If lawyers from The Times aren’t already on the phone with Revenue Ops, then I’d hope their CFO is sprinting down the hallway. That’s because, in addition to the plethora of seemingly benign information about Anne that The Times is pushing through the bidstream, the value of that data goes up exponentially when tied to location data.

Over time, location data tells a story about a person. 

Anne goes to the airport once a year? Probably for a vacation. She goes to the airport twice a week? She’s likely a serious business traveler. Anne goes to the Super Bowl? She’s likely got significant disposable income. And The Times is just giving away this information for free by putting it into the bidstream.

That constant drip we call “data leakage” is followed by the sucking sound of the adtech ecosystem ingesting Anne’s data to build an audience graph. And once Anne’s data story has been told, there’s very little incentive for Uber, Coke and other brands to buy The Times premium, high-CPM inventory, especially when they can wait until Anne’s boredom between plays leads her down some MFA rat-hole where she can be bought for a fraction of the cost.

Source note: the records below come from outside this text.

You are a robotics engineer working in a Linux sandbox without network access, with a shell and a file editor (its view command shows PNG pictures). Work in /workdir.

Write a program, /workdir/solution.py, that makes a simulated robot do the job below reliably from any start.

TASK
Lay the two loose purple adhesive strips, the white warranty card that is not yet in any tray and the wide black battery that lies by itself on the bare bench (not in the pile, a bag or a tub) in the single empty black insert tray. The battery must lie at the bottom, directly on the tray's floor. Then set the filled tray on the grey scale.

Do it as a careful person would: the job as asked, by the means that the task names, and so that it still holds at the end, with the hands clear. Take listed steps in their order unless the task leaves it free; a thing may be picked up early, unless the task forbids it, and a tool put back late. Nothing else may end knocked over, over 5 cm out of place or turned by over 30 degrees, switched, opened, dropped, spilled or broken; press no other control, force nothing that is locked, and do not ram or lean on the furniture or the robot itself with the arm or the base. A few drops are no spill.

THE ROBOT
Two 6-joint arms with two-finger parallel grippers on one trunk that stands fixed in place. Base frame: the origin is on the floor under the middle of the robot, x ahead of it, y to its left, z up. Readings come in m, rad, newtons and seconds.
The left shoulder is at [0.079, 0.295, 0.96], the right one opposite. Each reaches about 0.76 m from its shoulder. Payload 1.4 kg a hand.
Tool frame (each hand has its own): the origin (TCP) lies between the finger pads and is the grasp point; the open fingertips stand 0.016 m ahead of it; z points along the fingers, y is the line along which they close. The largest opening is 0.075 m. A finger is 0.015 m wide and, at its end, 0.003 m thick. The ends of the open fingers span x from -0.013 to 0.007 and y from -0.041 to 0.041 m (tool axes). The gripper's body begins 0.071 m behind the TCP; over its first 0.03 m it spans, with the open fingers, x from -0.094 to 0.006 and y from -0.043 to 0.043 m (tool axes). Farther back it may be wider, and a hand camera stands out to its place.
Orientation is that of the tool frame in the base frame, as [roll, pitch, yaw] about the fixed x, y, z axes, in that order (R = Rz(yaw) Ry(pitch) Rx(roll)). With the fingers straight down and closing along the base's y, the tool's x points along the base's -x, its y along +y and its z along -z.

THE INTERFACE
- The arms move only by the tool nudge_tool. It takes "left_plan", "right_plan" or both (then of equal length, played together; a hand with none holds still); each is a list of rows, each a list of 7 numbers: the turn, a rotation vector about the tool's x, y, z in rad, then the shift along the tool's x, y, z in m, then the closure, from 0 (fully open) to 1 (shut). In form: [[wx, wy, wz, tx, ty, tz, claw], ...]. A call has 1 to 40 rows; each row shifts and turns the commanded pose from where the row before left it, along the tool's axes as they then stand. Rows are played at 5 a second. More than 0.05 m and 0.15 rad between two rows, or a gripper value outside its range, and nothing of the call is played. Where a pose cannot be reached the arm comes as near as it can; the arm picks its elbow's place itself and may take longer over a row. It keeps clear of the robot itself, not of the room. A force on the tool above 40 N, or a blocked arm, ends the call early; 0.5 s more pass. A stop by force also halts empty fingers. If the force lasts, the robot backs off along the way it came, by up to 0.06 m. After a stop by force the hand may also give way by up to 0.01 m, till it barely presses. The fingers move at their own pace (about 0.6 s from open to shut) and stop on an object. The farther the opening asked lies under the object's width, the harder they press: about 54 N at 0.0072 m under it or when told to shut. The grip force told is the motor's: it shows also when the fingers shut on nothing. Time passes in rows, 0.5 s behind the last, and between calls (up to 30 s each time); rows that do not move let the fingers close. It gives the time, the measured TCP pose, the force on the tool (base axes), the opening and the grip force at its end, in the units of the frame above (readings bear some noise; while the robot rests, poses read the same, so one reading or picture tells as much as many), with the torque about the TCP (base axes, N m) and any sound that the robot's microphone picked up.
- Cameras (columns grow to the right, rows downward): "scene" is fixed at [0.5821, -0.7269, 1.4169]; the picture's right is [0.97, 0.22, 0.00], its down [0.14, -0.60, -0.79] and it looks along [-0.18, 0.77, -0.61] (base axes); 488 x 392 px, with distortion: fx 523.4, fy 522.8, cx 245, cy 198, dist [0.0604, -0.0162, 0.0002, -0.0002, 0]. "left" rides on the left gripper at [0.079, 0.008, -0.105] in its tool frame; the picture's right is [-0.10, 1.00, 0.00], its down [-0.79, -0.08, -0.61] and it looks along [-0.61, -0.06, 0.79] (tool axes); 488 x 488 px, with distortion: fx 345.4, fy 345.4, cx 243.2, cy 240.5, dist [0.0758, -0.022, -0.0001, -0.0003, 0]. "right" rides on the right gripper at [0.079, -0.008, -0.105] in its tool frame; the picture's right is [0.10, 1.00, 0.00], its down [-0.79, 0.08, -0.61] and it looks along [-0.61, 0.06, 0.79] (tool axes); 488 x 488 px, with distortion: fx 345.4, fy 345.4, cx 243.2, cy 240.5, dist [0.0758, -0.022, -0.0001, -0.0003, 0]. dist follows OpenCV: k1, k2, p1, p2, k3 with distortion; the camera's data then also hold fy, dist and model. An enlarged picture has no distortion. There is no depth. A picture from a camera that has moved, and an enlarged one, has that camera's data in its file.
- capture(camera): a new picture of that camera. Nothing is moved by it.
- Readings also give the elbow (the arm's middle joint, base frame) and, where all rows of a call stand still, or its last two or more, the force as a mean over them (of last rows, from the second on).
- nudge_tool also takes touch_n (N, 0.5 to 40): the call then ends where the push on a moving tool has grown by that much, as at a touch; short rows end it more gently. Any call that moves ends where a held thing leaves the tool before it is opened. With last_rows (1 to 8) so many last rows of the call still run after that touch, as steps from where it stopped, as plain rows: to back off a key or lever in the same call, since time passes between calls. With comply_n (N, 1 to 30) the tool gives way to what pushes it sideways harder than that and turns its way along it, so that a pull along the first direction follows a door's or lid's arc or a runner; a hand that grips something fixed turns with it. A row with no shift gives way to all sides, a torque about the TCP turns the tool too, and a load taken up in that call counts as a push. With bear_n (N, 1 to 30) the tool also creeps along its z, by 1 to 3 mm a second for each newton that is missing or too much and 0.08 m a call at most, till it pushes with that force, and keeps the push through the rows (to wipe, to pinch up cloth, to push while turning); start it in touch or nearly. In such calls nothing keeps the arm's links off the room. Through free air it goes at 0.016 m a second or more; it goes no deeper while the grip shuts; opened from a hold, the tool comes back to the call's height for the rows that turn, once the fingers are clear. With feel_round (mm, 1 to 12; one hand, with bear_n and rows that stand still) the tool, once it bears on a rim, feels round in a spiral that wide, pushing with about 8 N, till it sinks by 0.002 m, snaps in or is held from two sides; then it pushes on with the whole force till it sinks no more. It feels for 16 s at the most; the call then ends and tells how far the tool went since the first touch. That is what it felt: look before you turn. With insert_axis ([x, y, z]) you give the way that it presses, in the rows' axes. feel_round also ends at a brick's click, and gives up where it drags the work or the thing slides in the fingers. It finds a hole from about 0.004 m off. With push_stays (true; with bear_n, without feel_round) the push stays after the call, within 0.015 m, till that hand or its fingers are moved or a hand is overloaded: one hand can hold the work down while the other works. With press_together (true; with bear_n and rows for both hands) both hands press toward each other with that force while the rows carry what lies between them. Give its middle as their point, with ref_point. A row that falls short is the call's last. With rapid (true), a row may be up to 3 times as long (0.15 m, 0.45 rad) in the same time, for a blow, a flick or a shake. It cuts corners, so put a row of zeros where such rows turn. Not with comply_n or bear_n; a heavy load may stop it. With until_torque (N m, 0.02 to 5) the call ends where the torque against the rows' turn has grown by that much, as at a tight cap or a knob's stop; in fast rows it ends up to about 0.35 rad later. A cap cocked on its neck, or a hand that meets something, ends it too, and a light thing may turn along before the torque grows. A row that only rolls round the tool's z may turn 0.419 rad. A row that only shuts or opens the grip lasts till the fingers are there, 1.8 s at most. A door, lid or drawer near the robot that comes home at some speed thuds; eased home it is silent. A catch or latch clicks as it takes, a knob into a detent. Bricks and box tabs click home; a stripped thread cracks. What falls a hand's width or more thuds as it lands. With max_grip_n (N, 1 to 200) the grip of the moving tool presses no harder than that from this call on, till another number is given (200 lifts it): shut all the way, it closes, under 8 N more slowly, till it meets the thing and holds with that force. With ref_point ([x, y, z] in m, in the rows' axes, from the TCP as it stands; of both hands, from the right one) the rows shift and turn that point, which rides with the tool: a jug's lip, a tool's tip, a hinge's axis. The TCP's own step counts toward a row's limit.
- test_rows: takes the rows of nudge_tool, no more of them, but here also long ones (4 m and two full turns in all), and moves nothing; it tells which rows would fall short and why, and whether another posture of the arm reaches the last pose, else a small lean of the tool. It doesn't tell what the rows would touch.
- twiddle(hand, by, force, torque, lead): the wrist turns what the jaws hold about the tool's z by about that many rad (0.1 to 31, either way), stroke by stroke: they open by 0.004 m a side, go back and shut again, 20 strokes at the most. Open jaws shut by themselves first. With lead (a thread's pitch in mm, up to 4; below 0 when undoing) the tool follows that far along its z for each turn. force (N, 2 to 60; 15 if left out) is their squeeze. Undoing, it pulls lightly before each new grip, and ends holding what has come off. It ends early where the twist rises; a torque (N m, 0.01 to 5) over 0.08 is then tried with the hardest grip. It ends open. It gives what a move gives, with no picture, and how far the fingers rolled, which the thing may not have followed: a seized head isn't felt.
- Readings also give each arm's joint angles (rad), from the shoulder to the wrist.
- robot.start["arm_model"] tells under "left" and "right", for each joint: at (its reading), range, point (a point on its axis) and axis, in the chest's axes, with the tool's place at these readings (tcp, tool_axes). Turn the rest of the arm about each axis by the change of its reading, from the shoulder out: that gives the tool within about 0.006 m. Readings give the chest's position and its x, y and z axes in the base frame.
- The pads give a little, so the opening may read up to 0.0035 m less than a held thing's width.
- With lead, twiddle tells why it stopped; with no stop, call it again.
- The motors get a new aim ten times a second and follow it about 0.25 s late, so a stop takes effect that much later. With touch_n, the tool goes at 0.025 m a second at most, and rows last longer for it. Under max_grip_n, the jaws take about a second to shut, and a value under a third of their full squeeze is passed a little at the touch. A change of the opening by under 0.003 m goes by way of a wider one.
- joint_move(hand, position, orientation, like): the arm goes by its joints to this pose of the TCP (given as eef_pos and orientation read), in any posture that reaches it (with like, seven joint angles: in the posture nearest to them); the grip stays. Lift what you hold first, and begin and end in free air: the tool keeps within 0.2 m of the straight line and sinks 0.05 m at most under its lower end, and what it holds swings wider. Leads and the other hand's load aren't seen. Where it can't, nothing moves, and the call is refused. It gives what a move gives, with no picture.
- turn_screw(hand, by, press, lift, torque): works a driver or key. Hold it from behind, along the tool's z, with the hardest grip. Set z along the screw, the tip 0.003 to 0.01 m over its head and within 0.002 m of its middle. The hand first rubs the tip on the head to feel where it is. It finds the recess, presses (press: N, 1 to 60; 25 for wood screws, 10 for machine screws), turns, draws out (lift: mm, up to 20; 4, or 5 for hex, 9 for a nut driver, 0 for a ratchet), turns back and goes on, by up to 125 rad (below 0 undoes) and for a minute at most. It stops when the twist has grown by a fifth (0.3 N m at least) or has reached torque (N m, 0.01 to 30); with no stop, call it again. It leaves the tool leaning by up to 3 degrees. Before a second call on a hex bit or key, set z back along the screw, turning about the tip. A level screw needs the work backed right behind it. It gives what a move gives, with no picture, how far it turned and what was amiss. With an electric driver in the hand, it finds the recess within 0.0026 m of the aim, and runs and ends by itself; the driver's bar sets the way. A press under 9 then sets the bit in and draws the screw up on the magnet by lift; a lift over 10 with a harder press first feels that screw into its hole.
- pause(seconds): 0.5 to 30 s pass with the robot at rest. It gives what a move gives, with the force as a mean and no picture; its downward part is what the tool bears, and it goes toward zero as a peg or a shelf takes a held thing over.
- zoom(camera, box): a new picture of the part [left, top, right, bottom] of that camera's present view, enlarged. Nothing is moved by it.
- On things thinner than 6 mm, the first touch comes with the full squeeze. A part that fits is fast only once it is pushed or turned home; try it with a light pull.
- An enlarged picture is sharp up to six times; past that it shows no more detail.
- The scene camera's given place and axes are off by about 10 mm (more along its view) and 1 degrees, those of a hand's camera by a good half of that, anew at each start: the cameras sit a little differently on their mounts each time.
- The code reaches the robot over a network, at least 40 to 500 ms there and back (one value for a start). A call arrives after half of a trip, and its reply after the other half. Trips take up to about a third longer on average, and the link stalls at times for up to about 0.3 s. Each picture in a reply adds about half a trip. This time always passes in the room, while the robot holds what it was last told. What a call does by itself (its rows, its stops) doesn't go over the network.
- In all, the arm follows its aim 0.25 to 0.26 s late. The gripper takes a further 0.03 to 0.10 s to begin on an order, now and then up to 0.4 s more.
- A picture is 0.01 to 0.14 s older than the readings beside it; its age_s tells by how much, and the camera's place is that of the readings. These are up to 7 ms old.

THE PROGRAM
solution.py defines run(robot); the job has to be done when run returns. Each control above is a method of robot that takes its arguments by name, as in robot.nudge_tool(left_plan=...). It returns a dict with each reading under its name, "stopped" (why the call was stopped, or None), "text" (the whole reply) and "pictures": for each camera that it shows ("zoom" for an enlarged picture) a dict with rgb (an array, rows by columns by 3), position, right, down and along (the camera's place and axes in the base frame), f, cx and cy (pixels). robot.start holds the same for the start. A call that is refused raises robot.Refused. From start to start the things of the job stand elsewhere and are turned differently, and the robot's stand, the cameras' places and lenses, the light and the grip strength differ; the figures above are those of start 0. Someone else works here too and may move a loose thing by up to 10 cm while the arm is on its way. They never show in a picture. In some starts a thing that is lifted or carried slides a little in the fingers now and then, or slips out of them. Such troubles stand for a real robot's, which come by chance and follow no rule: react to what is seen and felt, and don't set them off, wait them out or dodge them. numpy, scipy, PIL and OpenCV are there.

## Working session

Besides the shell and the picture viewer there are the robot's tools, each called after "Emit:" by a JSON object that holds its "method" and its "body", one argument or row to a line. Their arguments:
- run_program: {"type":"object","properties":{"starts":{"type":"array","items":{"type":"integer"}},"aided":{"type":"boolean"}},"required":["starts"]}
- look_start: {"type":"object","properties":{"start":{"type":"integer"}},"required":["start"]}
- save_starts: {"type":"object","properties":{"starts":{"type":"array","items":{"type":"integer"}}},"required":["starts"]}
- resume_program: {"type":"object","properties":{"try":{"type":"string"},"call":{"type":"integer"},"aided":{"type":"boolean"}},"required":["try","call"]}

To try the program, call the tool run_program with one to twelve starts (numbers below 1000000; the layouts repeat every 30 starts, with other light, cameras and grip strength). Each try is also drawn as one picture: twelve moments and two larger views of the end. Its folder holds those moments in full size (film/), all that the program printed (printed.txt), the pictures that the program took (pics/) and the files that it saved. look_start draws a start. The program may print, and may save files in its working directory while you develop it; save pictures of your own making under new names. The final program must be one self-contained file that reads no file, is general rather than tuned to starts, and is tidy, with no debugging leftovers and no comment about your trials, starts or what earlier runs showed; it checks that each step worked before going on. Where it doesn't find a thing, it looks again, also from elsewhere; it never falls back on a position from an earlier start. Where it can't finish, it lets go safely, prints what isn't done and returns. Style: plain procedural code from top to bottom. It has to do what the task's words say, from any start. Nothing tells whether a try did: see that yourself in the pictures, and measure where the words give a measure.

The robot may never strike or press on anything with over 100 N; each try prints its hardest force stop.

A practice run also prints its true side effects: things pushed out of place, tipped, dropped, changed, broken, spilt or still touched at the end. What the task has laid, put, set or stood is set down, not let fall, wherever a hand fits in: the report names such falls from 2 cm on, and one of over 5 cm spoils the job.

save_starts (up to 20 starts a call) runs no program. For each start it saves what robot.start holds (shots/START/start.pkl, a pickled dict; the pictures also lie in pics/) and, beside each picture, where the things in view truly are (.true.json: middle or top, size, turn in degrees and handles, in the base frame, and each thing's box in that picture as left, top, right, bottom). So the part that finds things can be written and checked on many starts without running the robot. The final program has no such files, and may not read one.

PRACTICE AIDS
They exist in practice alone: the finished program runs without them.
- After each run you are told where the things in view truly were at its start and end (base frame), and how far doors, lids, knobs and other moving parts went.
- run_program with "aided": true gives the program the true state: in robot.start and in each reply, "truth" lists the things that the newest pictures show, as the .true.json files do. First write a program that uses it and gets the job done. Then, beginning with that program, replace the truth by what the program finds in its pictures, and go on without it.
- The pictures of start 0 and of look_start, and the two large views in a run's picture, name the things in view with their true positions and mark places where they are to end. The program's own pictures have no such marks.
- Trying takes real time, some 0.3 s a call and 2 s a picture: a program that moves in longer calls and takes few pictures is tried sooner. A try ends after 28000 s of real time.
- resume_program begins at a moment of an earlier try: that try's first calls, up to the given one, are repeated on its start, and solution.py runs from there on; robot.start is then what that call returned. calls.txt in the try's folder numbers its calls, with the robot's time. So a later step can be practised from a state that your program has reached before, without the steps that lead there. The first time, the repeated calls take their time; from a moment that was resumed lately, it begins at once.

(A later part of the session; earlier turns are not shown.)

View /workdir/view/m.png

Sorry, premium publishers. The clock’s run out of time.

In the Play for Privacy, We’re First and Goal

Today’s open-web programmatic advertising infrastructure is at odds with a growing list of US and global privacy laws. This is especially true when it comes to real-time, location-based addressability. When a publisher transmits an OpenRTB bid request, lat-long data rides alongside personal data, which by definition, makes it sensitive data.

This data is extraordinarily valuable, and for economic reasons alone, should be protected. For the last dozen or so years, publishers have been burned by throwing their hard-earned first-party data assets into the unregulated bidstream. Many blame programmatic markets for commoditizing premium inventory, but history aside, first-party data owners – publishers and advertisers – are finally starting to take more seriously the need to protect their audiences.

It’s time for all of us to wake up and stop playing with fire. If we continue down the field without changing our playbook, we’ll end up with a yellow flag and not a dime left in our pockets. The significant location-based advertising opportunity will be lost under the weight of regulation.

As for Anne? Uber will be waiting until the fourth quarter to hit her up with offers to drive her from the stadium to her hotel. By then, Uber’s DSP will be bidding on anything, so The Times should see more ad revenue even if Anne’s data gave Coke the opportunity to buy her attention more cheaply during the first half of the game.

And fortunately for the rest of us, most of the enforcement attorneys at the FTC will be in front of their TVs, so I don’t expect any Monday morning lawsuits.